Minnet ve Saygıyla… “
*- ‘SU HAYATTIR, CAN SUYU HAKTIR’
Demokrat Gündem’in yöneticisi Sevgili Halide Demir Polatlı konuyu geniş olarak ele almış.
“852 yıllık gelenek susuz kaldı: Koyunlar bu yıl kuru Menderes’ten geçti” demiş.
Aslında konu çok ama çok önemli bir noktada geleceğimizi de ilgilendiriyor.
Biliyorsunuz önce İzmir’in Çeşme ilçesindeki Kutlu Aktaş Barajında su kalmadı.
Böylece susuz kalan Çeşme’ye su bir ara verilemedi.
Sonra bir başka baraj sayesinde sorun çözüldü.
Şu anda bile İzmir’de bazı semtlere önce saatle şimdi haftanın üç günü şebeke suyu verilemiyor.
Su kullanımı konusunda uyarı üzerine uyarı yapılıyor.
Şimdi Halide Demir Polatlı’nın paylaşımına geçelim:
UNESCO Somut Olmayan Kültürel Miras Listesi’ndeki Denizli’nin Çal ilçesindeki 852 yıllık ‘sudan koyun geçirme’ geleneği, Büyük Menderes Nehri’nin tamamen kuruması nedeniyle bu yıl sembolik olarak yapıldı.
Denizli’nin Çal ilçesine bağlı Aşağıseyit Mahallesi’nde her yıl düzenlenen ‘sudan koyun geçirme’ geleneği bu yıl kuraklığın gölgesinde gerçekleşti. Büyük Menderes Nehri’nin tamamen kuruması nedeniyle koyunlar su yerine kuruyan nehir yatağından yürütüldü.

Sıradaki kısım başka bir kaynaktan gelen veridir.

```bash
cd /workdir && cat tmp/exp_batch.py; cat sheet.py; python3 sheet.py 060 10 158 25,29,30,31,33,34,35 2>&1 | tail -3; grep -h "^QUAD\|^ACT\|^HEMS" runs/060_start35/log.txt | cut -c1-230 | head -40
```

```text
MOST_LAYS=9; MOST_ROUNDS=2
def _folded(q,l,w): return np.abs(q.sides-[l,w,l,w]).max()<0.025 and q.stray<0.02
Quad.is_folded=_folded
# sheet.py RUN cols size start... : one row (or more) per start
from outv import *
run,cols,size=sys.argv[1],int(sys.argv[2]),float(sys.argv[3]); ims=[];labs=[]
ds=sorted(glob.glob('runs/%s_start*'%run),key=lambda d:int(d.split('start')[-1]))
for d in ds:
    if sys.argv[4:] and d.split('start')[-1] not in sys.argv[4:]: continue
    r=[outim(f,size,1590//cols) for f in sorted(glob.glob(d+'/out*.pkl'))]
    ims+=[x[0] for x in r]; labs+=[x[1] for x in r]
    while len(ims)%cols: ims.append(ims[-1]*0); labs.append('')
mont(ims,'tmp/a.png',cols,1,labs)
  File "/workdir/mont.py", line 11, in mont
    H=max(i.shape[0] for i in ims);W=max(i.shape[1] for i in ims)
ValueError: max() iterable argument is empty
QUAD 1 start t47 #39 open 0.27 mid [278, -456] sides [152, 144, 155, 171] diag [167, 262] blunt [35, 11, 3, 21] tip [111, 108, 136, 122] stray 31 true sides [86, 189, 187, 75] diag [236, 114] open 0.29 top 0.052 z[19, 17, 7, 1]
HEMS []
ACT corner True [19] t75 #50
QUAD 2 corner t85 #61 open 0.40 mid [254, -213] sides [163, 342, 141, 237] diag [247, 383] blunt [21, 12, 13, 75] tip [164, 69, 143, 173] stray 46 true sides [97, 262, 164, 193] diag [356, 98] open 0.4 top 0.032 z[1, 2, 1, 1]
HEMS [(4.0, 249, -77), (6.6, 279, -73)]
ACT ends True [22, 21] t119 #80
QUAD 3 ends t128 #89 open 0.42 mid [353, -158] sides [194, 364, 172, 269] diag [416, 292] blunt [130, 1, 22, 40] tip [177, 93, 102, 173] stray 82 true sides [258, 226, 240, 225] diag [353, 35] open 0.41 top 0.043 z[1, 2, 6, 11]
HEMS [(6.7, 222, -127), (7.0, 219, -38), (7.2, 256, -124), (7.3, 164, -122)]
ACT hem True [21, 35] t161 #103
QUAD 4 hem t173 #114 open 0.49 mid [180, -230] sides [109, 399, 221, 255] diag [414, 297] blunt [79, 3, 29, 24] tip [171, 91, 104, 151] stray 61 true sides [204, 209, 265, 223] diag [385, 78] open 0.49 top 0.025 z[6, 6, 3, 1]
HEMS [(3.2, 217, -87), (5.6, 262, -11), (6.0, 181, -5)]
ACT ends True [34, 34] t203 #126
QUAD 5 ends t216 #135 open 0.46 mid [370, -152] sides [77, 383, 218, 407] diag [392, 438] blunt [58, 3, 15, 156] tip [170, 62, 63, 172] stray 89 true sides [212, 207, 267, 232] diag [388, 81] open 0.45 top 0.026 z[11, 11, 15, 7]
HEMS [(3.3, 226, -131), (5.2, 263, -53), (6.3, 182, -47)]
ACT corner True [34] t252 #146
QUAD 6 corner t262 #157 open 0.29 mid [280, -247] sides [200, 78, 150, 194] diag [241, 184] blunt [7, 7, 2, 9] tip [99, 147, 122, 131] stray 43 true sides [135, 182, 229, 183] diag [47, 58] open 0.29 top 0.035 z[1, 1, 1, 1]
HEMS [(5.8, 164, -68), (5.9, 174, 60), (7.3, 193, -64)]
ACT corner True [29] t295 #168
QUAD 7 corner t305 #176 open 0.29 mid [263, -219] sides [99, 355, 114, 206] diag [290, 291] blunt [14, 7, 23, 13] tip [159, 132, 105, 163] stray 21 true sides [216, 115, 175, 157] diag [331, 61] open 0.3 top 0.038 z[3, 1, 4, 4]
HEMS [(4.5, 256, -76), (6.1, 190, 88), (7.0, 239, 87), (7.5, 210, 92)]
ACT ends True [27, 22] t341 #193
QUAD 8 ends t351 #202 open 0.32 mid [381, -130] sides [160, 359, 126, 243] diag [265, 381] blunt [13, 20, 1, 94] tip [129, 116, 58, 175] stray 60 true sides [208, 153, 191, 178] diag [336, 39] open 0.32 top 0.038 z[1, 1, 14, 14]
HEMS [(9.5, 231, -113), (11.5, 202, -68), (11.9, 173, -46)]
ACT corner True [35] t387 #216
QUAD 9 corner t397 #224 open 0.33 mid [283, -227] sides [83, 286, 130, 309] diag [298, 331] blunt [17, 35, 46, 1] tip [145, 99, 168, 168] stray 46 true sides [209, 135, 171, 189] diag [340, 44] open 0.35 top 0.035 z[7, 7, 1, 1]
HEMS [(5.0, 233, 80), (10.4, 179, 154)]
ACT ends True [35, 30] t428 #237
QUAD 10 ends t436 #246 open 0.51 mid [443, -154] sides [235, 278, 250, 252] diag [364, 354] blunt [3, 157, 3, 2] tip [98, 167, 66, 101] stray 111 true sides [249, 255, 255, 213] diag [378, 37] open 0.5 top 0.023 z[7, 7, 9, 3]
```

Organizasyonu Aşağıseyit Muhtarlığı, Çal Yöresi Yardımlaşma ve Dayanışma Derneği, Çallı İş İnsanları Derneği düzenledi.
Vatandaşlar, Köprübaşı mevkisinde toplanarak ‘Su hayattır, can suyu haktır”’yazılı pankartlarla kuraklığa dikkat çekti.
Çallı Sanayici ve İş İnsanları Derneği Başkanı Mehmet Atılsın, Büyük Menderes Nehri’ndeki su kaybının bölgenin ekolojisini bozduğunu belirterek, ‘Geldiğimiz nokta trajedi. Son beş yıldır Menderes’in kuruması sonucu ekolojide de bir bozukluk oldu. Üzümler erken hasada geliyor, suyun olmaması tarımsal yapının yanı sıra kültürel devamlılığı da yok ediyor’ dedi.
Prof. Dr. Bülent Topuz ise, ‘Ortalıkta sudan geçirilecek bir menderes kalmadı. Bu acıklı bir durum. Biz suçlu aramıyoruz, çare arıyoruz. Menderes’in mutlaka bir can suyu olması lazım. Bir millet kültürüyle var. Kültürü yok ettiğiniz zaman o millet yok olur” diye konuştu.